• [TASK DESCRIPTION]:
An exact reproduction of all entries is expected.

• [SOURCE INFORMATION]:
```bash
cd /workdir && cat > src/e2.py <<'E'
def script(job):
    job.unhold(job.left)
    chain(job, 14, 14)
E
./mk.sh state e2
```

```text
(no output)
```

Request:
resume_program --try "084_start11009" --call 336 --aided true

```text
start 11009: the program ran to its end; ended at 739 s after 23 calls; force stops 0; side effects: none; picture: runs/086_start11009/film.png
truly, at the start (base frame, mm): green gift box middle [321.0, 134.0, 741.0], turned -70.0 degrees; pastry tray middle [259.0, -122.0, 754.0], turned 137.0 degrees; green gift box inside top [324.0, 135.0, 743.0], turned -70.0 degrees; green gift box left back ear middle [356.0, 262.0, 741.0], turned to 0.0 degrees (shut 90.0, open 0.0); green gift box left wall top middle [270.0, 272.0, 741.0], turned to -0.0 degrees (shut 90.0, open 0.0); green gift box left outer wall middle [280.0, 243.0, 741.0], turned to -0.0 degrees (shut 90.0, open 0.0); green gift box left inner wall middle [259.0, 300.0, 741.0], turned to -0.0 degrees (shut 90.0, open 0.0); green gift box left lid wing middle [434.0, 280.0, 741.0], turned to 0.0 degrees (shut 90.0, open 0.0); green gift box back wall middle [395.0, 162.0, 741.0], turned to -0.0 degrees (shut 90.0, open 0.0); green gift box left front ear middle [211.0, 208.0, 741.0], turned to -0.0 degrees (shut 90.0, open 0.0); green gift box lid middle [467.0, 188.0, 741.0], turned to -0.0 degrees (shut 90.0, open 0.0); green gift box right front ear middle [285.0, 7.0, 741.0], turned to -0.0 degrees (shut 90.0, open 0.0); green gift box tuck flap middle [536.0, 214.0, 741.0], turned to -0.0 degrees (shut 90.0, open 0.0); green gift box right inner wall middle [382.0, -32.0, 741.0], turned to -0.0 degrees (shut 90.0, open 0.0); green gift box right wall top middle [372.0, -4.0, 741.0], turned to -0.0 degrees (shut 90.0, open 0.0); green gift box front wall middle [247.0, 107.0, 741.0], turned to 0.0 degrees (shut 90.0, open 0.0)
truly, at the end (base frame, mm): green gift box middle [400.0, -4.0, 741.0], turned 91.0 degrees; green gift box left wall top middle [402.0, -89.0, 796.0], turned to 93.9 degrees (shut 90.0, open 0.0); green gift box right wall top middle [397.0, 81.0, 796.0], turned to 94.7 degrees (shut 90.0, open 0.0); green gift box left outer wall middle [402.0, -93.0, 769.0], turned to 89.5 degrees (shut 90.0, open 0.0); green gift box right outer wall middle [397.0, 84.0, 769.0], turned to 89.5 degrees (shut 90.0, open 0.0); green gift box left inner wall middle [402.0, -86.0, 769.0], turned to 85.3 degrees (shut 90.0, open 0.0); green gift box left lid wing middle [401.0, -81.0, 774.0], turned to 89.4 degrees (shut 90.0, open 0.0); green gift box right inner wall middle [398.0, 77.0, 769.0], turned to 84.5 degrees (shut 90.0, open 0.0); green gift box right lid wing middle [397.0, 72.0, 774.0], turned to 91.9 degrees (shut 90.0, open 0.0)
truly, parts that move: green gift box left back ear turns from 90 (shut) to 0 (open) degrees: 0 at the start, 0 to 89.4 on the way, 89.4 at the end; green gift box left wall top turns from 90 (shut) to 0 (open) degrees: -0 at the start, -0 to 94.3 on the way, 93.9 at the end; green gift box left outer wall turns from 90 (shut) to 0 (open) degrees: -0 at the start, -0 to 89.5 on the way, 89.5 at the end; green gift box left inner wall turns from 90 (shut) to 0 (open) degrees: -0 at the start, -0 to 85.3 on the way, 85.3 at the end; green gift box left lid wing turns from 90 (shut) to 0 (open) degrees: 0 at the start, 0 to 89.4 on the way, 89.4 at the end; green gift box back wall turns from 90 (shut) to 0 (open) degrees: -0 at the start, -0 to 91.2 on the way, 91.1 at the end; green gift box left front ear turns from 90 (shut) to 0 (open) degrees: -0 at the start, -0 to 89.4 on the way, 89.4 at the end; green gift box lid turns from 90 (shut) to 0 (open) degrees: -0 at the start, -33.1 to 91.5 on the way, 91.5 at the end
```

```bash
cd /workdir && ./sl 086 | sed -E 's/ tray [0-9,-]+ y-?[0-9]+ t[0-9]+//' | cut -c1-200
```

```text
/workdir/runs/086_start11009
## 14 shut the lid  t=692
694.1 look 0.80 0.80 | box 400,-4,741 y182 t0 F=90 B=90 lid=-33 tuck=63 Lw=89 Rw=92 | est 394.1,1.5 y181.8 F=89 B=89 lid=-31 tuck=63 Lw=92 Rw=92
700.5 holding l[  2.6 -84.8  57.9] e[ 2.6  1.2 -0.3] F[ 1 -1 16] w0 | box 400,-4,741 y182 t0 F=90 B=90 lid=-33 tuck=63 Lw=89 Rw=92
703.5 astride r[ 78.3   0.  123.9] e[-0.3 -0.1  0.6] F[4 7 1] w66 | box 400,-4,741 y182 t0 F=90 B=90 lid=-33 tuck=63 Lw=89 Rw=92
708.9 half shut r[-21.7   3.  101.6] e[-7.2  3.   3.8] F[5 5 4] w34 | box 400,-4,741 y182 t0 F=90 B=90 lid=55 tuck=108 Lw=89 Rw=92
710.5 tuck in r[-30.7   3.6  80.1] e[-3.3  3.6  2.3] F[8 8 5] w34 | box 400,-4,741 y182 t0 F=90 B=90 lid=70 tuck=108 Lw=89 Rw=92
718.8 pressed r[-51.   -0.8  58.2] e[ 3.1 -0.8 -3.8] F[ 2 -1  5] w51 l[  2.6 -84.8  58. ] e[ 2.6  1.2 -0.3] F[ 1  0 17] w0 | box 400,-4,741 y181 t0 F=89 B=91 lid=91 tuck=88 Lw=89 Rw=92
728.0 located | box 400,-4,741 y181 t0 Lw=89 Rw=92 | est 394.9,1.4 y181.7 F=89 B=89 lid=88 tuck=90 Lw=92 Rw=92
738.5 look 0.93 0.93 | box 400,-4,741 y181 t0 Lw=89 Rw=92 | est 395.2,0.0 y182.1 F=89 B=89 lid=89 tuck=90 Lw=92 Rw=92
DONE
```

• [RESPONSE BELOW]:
```bash
cd /workdir && cat > src/e2.py <<'E'
def script(job):
    job.unhold(job.left)
    chain(job, 14, 14)
E
./mk.sh state e2
```

```text
(no output)
```

Request:
resume_program --try "084_start11009" --call 336 --aided true

```text
start 11009: the program ran to its end; ended at 739 s after 23 calls; force stops 0; side effects: none; picture: runs/086_start11009/film.png
truly, at the start (base frame, mm): green gift box middle [321.0, 134.0, 741.0], turned -70.0 degrees; pastry tray middle [259.0, -122.0, 754.0], turned 137.0 degrees; green gift box inside top [324.0, 135.0, 743.0], turned -70.0 degrees; green gift box left back ear middle [356.0, 262.0, 741.0], turned to 0.0 degrees (shut 90.0, open 0.0); green gift box left wall top middle [270.0, 272.0, 741.0], turned to -0.0 degrees (shut 90.0, open 0.0); green gift box left outer wall middle [280.0, 243.0, 741.0], turned to -0.0 degrees (shut 90.0, open 0.0); green gift box left inner wall middle [259.0, 300.0, 741.0], turned to -0.0 degrees (shut 90.0, open 0.0); green gift box left lid wing middle [434.0, 280.0, 741.0], turned to 0.0 degrees (shut 90.0, open 0.0); green gift box back wall middle [395.0, 162.0, 741.0], turned to -0.0 degrees (shut 90.0, open 0.0); green gift box left front ear middle [211.0, 208.0, 741.0], turned to -0.0 degrees (shut 90.0, open 0.0); green gift box lid middle [467.0, 188.0, 741.0], turned to -0.0 degrees (shut 90.0, open 0.0); green gift box right front ear middle [285.0, 7.0, 741.0], turned to -0.0 degrees (shut 90.0, open 0.0); green gift box tuck flap middle [536.0, 214.0, 741.0], turned to -0.0 degrees (shut 90.0, open 0.0); green gift box right inner wall middle [382.0, -32.0, 741.0], turned to -0.0 degrees (shut 90.0, open 0.0); green gift box right wall top middle [372.0, -4.0, 741.0], turned to -0.0 degrees (shut 90.0, open 0.0); green gift box front wall middle [247.0, 107.0, 741.0], turned to 0.0 degrees (shut 90.0, open 0.0)
truly, at the end (base frame, mm): green gift box middle [400.0, -4.0, 741.0], turned 91.0 degrees; green gift box left wall top middle [402.0, -89.0, 796.0], turned to 93.9 degrees (shut 90.0, open 0.0); green gift box right wall top middle [397.0, 81.0, 796.0], turned to 94.7 degrees (shut 90.0, open 0.0); green gift box left outer wall middle [402.0, -93.0, 769.0], turned to 89.5 degrees (shut 90.0, open 0.0); green gift box right outer wall middle [397.0, 84.0, 769.0], turned to 89.5 degrees (shut 90.0, open 0.0); green gift box left inner wall middle [402.0, -86.0, 769.0], turned to 85.3 degrees (shut 90.0, open 0.0); green gift box left lid wing middle [401.0, -81.0, 774.0], turned to 89.4 degrees (shut 90.0, open 0.0); green gift box right inner wall middle [398.0, 77.0, 769.0], turned to 84.5 degrees (shut 90.0, open 0.0); green gift box right lid wing middle [397.0, 72.0, 774.0], turned to 91.9 degrees (shut 90.0, open 0.0)
truly, parts that move: green gift box left back ear turns from 90 (shut) to 0 (open) degrees: 0 at the start, 0 to 89.4 on the way, 89.4 at the end; green gift box left wall top turns from 90 (shut) to 0 (open) degrees: -0 at the start, -0 to 94.3 on the way, 93.9 at the end; green gift box left outer wall turns from 90 (shut) to 0 (open) degrees: -0 at the start, -0 to 89.5 on the way, 89.5 at the end; green gift box left inner wall turns from 90 (shut) to 0 (open) degrees: -0 at the start, -0 to 85.3 on the way, 85.3 at the end; green gift box left lid wing turns from 90 (shut) to 0 (open) degrees: 0 at the start, 0 to 89.4 on the way, 89.4 at the end; green gift box back wall turns from 90 (shut) to 0 (open) degrees: -0 at the start, -0 to 91.2 on the way, 91.1 at the end; green gift box left front ear turns from 90 (shut) to 0 (open) degrees: -0 at the start, -0 to 89.4 on the way, 89.4 at the end; green gift box lid turns from 90 (shut) to 0 (open) degrees: -0 at the start, -33.1 to 91.5 on the way, 91.5 at the end
```

```bash
cd /workdir && ./sl 086 | sed -E 's/ tray [0-9,-]+ y-?[0-9]+ t[0-9]+//' | cut -c1-200
```

```text
/workdir/runs/086_start11009
## 14 shut the lid  t=692
694.1 look 0.80 0.80 | box 400,-4,741 y182 t0 F=90 B=90 lid=-33 tuck=63 Lw=89 Rw=92 | est 394.1,1.5 y181.8 F=89 B=89 lid=-31 tuck=63 Lw=92 Rw=92
700.5 holding l[  2.6 -84.8  57.9] e[ 2.6  1.2 -0.3] F[ 1 -1 16] w0 | box 400,-4,741 y182 t0 F=90 B=90 lid=-33 tuck=63 Lw=89 Rw=92
703.5 astride r[ 78.3   0.  123.9] e[-0.3 -0.1  0.6] F[4 7 1] w66 | box 400,-4,741 y182 t0 F=90 B=90 lid=-33 tuck=63 Lw=89 Rw=92
708.9 half shut r[-21.7   3.  101.6] e[-7.2  3.   3.8] F[5 5 4] w34 | box 400,-4,741 y182 t0 F=90 B=90 lid=55 tuck=108 Lw=89 Rw=92
710.5 tuck in r[-30.7   3.6  80.1] e[-3.3  3.6  2.3] F[8 8 5] w34 | box 400,-4,741 y182 t0 F=90 B=90 lid=70 tuck=108 Lw=89 Rw=92
718.8 pressed r[-51.   -0.8  58.2] e[ 3.1 -0.8 -3.8] F[ 2 -1  5] w51 l[  2.6 -84.8  58. ] e[ 2.6  1.2 -0.3] F[ 1  0 17] w0 | box 400,-4,741 y181 t0 F=89 B=91 lid=91 tuck=88 Lw=89 Rw=92
728.0 located | box 400,-4,741 y181 t0 Lw=89 Rw=92 | est 394.9,1.4 y181.7 F=89 B=89 lid=88 tuck=90 Lw=92 Rw=92
738.5 look 0.93 0.93 | box 400,-4,741 y181 t0 Lw=89 Rw=92 | est 395.2,0.0 y182.1 F=89 B=89 lid=89 tuck=90 Lw=92 Rw=92
DONE
```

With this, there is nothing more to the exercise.